Currently, the estate tax only applies to 0.3 percent of all inheritances. Even in the year 2000 when the estate tax was much less lenient, less than 2 percent of all estates paid any taxes at all. The Bush Tax Cuts changed the estate tax from 55 percent to 35 percent, and only applied to inheritances of $3.5 million for an individual. In 2010, Congress exempted all inheritances of $5 million and less from the estate tax. Rolling back the estate tax to Clinton-era levels could provide an additional $50 billion a year. That measure combined with any of the other solutions listed above would easily cover the cost of free college. Which would you rather have – free public college for all Americans who need it, or even more money for the wealthiest 0.3 percent?

6. Make Wall Street Pay a 1 Percent Sales Tax on All Transactions

Depending on what state you live in, buying a gallon of milk at the grocery store, gas for your car, new shoes for your kids, or a meal at a restaurant will come with a sales tax of 1 percent or greater (unless you live in Alaska, Delaware, Montana, New Hampshire, or Oregon). But if you make your money on Wall Street, none of your transactions come with any sales tax at all. Even just a 1 percent sales tax on all financial transactions would generate an additional $350 billion in revenue each year, more than five times the amount needed to provide a free college education at a public university for all Americans. Also, this sales tax would have the added benefit of discouraging speculative trading, and encouraging more long-term investment, making the economy much less volatile.

Asking American college students of limited means to face a decade or more of debt just to have the education necessary to be competitive in today's job market while the wealthiest 0.1 percent and billion-dollar multinational corporations get so many handouts from the government is obscene. It's past time to make a public college education free for all Americans.

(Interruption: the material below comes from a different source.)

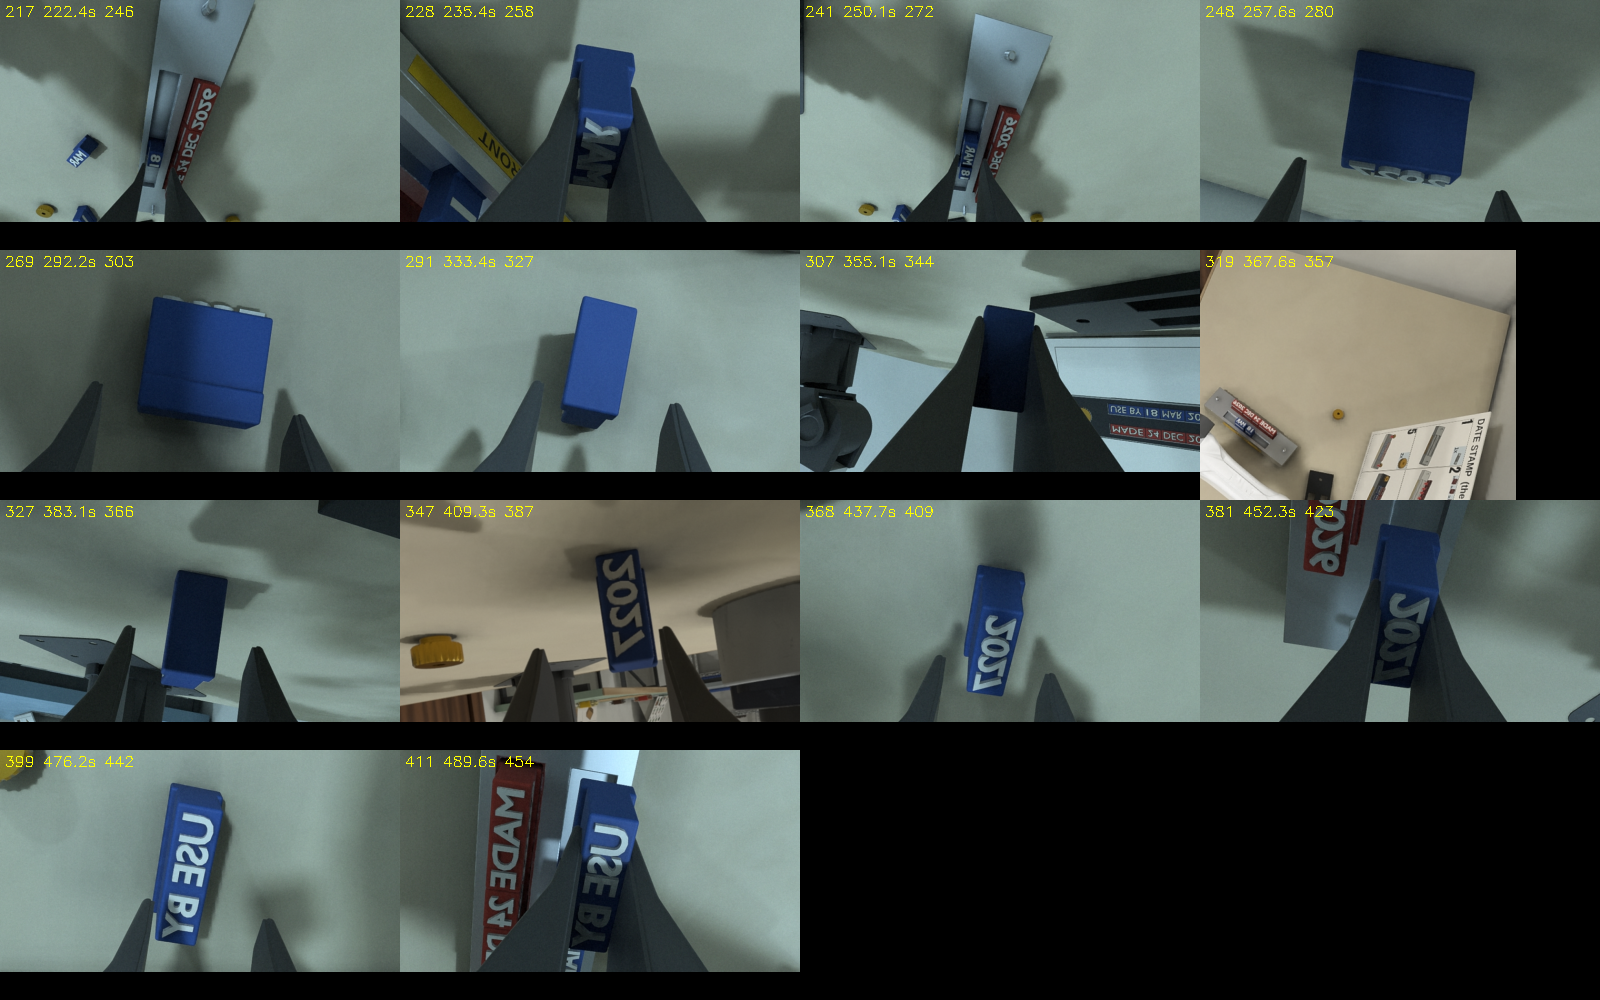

Carl Gibson, 27, is co-founder of US Uncut, a nonviolent grassroots movement that mobilized thousands to protest corporate tax dodging and budget cuts in the months leading up to Occupy Wall Street. Carl and other US Uncut activists are featured in the documentary We're Not Broke, which premiered at the 2012 Sundance Film Festival. Carl is also the author of How to Oust a Congressman, an instructional manual on getting rid of corrupt members of Congress and state legislatures based on his experience in the 2012 elections in New Hampshire. He lives in Sacramento, California.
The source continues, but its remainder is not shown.